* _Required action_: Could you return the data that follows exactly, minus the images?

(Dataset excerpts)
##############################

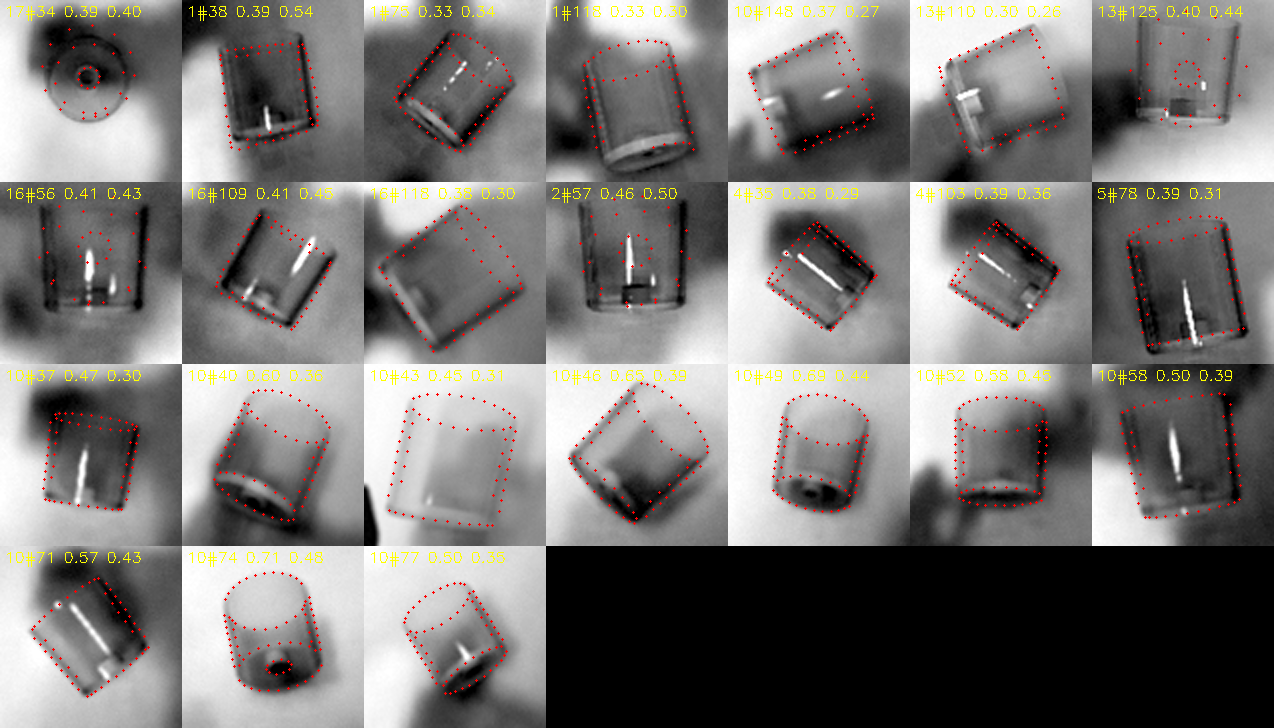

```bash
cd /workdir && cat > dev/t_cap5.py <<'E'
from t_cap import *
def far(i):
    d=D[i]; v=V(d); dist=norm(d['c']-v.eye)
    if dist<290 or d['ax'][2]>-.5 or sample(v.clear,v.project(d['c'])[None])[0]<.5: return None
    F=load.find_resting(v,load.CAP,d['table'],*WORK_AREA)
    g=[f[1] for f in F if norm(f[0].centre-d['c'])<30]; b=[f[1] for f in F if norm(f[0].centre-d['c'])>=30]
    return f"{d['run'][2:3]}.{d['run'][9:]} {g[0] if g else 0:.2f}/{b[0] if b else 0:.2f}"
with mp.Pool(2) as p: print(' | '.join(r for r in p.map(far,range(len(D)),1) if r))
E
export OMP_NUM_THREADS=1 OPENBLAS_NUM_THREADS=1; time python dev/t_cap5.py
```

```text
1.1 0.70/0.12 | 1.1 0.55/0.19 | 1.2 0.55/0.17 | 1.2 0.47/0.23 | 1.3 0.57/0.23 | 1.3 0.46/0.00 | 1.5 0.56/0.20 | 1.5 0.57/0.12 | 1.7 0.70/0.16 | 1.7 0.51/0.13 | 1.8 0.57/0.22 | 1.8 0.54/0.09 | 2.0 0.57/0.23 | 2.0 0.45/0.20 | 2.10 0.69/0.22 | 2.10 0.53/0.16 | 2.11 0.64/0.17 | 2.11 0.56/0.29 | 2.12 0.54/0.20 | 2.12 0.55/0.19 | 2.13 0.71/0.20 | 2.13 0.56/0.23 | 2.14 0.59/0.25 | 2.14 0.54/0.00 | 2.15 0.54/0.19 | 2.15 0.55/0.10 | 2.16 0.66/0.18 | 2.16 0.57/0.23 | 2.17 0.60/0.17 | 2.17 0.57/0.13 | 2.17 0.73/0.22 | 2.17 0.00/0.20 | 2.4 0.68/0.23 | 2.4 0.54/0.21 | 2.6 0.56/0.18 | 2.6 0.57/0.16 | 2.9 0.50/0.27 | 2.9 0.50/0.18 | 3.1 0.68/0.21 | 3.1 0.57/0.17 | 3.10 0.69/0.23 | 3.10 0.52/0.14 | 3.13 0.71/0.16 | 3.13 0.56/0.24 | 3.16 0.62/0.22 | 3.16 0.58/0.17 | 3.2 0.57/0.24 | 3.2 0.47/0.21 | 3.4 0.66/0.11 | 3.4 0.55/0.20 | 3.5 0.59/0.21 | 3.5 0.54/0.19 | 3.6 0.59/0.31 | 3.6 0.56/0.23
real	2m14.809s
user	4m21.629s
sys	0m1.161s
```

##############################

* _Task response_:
```bash
cd /workdir && cat > dev/t_cap5.py <<'E'
from t_cap import *
def far(i):
    d=D[i]; v=V(d); dist=norm(d['c']-v.eye)
    if dist<290 or d['ax'][2]>-.5 or sample(v.clear,v.project(d['c'])[None])[0]<.5: return None
    F=load.find_resting(v,load.CAP,d['table'],*WORK_AREA)
    g=[f[1] for f in F if norm(f[0].centre-d['c'])<30]; b=[f[1] for f in F if norm(f[0].centre-d['c'])>=30]
    return f"{d['run'][2:3]}.{d['run'][9:]} {g[0] if g else 0:.2f}/{b[0] if b else 0:.2f}"
with mp.Pool(2) as p: print(' | '.join(r for r in p.map(far,range(len(D)),1) if r))
E
export OMP_NUM_THREADS=1 OPENBLAS_NUM_THREADS=1; time python dev/t_cap5.py
```

```text
1.1 0.70/0.12 | 1.1 0.55/0.19 | 1.2 0.55/0.17 | 1.2 0.47/0.23 | 1.3 0.57/0.23 | 1.3 0.46/0.00 | 1.5 0.56/0.20 | 1.5 0.57/0.12 | 1.7 0.70/0.16 | 1.7 0.51/0.13 | 1.8 0.57/0.22 | 1.8 0.54/0.09 | 2.0 0.57/0.23 | 2.0 0.45/0.20 | 2.10 0.69/0.22 | 2.10 0.53/0.16 | 2.11 0.64/0.17 | 2.11 0.56/0.29 | 2.12 0.54/0.20 | 2.12 0.55/0.19 | 2.13 0.71/0.20 | 2.13 0.56/0.23 | 2.14 0.59/0.25 | 2.14 0.54/0.00 | 2.15 0.54/0.19 | 2.15 0.55/0.10 | 2.16 0.66/0.18 | 2.16 0.57/0.23 | 2.17 0.60/0.17 | 2.17 0.57/0.13 | 2.17 0.73/0.22 | 2.17 0.00/0.20 | 2.4 0.68/0.23 | 2.4 0.54/0.21 | 2.6 0.56/0.18 | 2.6 0.57/0.16 | 2.9 0.50/0.27 | 2.9 0.50/0.18 | 3.1 0.68/0.21 | 3.1 0.57/0.17 | 3.10 0.69/0.23 | 3.10 0.52/0.14 | 3.13 0.71/0.16 | 3.13 0.56/0.24 | 3.16 0.62/0.22 | 3.16 0.58/0.17 | 3.2 0.57/0.24 | 3.2 0.47/0.21 | 3.4 0.66/0.11 | 3.4 0.55/0.20 | 3.5 0.59/0.21 | 3.5 0.54/0.19 | 3.6 0.59/0.31 | 3.6 0.56/0.23
real	2m14.809s
user	4m21.629s
sys	0m1.161s
```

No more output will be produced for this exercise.